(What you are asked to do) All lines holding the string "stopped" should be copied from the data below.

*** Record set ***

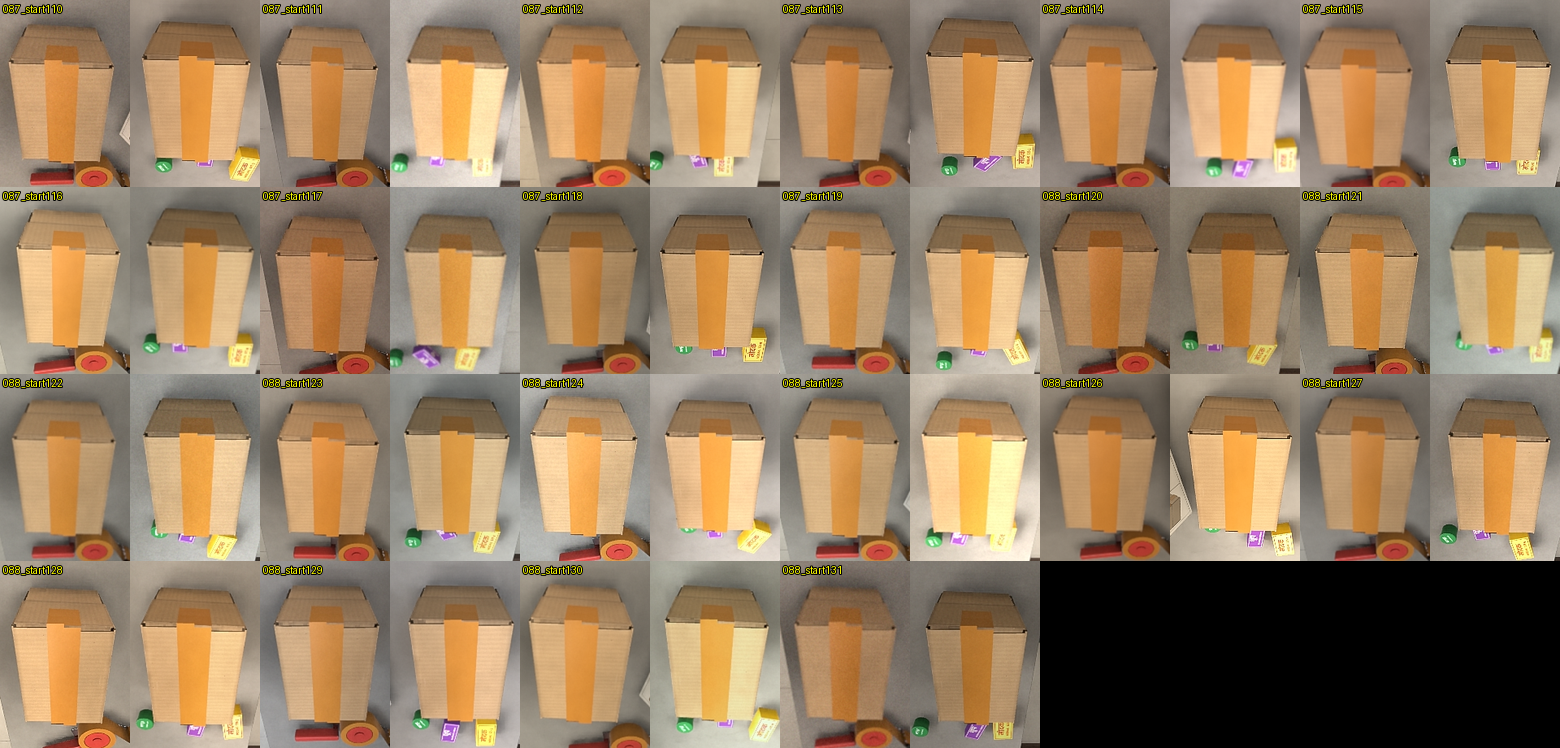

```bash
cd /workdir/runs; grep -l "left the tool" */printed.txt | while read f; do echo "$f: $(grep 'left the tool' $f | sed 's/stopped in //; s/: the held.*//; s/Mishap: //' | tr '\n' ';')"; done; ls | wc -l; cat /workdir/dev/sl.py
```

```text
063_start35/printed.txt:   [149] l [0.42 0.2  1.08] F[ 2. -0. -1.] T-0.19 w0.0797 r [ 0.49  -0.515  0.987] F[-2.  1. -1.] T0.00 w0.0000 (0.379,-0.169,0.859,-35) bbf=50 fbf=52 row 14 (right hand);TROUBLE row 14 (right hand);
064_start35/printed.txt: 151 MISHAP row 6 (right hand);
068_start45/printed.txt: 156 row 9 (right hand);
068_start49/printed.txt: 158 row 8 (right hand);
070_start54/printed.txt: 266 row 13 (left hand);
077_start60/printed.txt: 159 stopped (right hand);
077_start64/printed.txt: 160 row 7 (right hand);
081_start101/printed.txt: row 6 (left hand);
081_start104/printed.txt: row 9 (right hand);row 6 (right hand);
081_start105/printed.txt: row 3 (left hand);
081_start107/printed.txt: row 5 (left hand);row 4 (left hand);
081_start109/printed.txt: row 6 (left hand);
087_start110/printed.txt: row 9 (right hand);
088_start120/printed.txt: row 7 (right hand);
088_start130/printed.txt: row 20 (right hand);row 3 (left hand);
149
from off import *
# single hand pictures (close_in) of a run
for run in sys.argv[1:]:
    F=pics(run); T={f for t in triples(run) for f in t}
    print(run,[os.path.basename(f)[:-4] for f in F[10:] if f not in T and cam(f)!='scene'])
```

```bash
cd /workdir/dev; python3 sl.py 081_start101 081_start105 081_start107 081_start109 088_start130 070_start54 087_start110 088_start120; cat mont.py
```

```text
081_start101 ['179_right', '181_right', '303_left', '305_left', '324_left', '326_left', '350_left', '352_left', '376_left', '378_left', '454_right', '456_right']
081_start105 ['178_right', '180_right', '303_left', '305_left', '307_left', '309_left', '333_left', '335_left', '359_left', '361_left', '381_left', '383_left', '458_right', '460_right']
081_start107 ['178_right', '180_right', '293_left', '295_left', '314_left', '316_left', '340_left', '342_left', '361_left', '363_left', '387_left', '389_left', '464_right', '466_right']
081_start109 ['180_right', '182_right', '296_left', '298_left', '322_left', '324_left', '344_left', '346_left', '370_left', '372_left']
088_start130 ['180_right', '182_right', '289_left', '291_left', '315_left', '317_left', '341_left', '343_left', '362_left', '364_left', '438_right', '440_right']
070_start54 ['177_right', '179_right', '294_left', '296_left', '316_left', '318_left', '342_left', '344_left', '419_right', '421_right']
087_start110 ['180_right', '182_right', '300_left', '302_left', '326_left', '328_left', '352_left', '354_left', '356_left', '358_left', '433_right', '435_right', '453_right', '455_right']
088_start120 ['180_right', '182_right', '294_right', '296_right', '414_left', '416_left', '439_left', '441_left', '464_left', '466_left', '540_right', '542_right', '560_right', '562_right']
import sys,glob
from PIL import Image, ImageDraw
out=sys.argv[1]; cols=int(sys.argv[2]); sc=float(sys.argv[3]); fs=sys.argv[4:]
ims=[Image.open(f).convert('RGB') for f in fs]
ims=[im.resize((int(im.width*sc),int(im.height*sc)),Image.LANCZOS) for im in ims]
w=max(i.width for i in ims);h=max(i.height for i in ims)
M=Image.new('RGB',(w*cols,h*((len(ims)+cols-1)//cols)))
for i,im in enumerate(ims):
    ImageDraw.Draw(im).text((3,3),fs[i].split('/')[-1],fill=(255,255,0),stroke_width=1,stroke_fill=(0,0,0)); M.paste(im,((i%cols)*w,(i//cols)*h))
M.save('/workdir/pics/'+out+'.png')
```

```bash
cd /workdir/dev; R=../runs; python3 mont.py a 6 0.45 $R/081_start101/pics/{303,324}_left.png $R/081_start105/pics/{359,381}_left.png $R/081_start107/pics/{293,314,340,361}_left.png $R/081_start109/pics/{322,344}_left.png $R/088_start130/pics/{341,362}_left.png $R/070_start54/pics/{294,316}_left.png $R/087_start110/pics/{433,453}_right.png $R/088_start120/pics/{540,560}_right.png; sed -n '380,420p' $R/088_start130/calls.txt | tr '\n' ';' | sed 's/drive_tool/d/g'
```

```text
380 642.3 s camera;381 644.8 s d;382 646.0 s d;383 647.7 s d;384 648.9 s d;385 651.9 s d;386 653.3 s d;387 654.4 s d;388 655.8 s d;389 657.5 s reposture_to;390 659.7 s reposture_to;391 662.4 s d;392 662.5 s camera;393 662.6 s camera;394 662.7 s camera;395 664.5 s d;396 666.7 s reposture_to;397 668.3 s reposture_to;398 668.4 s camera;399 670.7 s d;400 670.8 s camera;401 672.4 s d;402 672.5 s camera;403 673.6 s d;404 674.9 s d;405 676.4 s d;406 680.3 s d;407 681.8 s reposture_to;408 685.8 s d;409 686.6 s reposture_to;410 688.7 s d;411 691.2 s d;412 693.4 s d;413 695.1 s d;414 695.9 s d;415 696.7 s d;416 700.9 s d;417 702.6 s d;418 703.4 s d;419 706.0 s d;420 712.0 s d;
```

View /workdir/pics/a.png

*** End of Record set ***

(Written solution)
cd /workdir/runs; grep -l "left the tool" */printed.txt | while read f; do echo "$f: $(grep 'left the tool' $f | sed 's/stopped in //; s/: the held.*//; s/Mishap: //' | tr '\n' ';')"; done; ls | wc -l; cat /workdir/dev/sl.py
077_start60/printed.txt: 159 stopped (right hand);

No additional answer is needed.